Henry Laurens est certainement le dernier des grands historiens orientalistes contemporains, dans le sens classique du terme. Avec la politisation à outrance de la question palestinienne, l’analyse du Proche-Orient relève de plus en plus des politistes. L’invité de Zamane est également l’un des plus fins connaisseurs actuels du passé du monde arabo-musulman. Il est le plus à même de comprendre les relations entre le Maghreb et le Machrek qui, en dépit des apparences et de l’usage commun de l’arabe littéral en tant que langue officielle, demeurent des ensembles sociétaux bien distincts. Place donc à l’échange et au débat, qui concernent le Maroc et l’ensemble du monde musulman, avec des questions historiques aux résonnances ô combien contemporaines.
Pourquoi avoir choisi le monde arabe comme pierre angulaire de vos recherches et vos écrits ?
C’est tout à fait un jeu de hasard et de nécessité à la fois. C’est à la fin des années 1970, en me spécialisant dans le cadre de la fin de mes études, que je suis pris d’intérêt pour le monde arabe.

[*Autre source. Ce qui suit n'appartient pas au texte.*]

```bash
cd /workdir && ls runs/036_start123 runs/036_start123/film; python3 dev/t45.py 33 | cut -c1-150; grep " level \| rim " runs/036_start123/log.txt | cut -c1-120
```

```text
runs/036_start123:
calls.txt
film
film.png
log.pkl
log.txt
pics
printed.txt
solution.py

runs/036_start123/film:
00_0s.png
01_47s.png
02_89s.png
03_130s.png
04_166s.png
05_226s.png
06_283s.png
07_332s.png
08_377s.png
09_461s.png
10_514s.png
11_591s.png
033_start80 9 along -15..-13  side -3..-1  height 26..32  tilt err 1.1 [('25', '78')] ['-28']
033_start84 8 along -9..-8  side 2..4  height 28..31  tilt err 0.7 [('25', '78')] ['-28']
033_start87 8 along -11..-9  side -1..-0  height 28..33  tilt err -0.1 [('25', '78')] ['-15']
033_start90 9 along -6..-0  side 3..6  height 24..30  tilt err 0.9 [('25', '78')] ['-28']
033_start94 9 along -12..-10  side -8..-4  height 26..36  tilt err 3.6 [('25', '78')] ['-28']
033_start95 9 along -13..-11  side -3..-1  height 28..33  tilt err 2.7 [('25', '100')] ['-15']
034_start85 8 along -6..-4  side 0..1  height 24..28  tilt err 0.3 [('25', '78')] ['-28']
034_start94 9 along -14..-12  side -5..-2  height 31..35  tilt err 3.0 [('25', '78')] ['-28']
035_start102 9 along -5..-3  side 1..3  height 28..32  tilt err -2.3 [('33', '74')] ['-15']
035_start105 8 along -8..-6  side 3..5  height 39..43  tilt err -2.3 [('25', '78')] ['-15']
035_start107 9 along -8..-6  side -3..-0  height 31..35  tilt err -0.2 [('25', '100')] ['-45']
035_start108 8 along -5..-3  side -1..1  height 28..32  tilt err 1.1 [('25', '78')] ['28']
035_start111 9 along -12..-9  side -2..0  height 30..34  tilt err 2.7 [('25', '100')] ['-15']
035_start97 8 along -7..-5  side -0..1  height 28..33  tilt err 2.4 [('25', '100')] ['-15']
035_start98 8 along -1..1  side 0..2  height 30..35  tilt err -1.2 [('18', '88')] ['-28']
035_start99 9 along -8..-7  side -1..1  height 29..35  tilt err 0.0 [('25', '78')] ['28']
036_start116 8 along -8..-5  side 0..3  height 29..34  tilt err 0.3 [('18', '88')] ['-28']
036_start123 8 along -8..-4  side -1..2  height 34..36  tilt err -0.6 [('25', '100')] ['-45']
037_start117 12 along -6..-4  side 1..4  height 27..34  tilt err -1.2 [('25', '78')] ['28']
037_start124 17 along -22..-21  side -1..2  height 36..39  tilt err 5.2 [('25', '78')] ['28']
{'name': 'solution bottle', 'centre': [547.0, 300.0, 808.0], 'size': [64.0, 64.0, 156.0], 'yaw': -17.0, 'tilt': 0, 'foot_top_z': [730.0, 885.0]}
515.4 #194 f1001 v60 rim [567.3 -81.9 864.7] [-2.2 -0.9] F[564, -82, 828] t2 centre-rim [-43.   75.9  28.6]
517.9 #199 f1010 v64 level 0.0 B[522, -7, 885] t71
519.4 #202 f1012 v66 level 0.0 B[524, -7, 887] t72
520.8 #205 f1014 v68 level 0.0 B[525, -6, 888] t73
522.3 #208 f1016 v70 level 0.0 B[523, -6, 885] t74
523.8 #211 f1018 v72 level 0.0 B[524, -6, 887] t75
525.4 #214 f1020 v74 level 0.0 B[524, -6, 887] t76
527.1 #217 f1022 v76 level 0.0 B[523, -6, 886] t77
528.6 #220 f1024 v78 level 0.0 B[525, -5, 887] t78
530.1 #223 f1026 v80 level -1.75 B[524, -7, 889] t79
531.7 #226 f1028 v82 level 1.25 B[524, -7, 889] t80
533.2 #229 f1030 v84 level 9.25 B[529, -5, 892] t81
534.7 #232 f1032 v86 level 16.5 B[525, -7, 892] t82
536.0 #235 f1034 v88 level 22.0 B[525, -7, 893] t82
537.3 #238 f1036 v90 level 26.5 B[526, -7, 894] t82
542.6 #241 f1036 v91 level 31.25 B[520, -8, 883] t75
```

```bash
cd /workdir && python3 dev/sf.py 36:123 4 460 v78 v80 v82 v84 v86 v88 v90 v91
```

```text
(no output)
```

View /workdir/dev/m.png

Deux raisons à cela. Une question financière et de carrière ; celle de poste d’attente en coopération. En effet, il était plus facile de décrocher un poste universitaire en histoire contemporaine sur le monde arabe. Cela m’évitait d’aller enseigner en collège et lycée. Seconde raison ; elle est culturelle celle-ci. Le monde arabe, épicentre de l’actualité, était d’une complexité intellectuelle notoire. Cela pour moi était intellectuellement très stimulant. Dès lors, c’est en 1977 que j’effectuais mon premier voyage en Orient.
Pouvez-vous nous faire part d’un ou deux souvenirs ou anecdotes de vos années de boursier à Damas, puis au Caire, au début des années 1980 ?
C’est entre 1981 et 1982 que je fais mon premier voyage à Damas, puis à Alep. La Syrie de Hafed el-Assad est alors en pleine guerre civile ; les attentats font rage, et une telle atmosphère intoxique généralement les esprits jeunes et impréparés. Pour mémoire, je suis le premier Occidental à pénétrer dans Alep en 1981 après le siège de la ville par les forces de Hafed el-Assad. C’est également l’époque où Israël confisque définitivement le plateau du Golan à la Syrie. D’autre part, dans mon expérience de l’époque il y a l’Egypte. À séparer de celle du Liban-Palestine-Syrie. Là, j’étais coopérant à l’université du Caire où j’ai découvert les tenants et aboutissants des hiérarchies universitaires. Un fonctionnement tout de même bien secret, propre à la société égyptienne qui est très compartimentée. Il faut être égyptien où y avoir vécu pour en comprendre les mécanismes internes. J’ai eu le bonheur de fréquenter nombre de grands intellectuels aussi bien conservateurs que progressistes. Beaucoup ne sont plus de ce monde.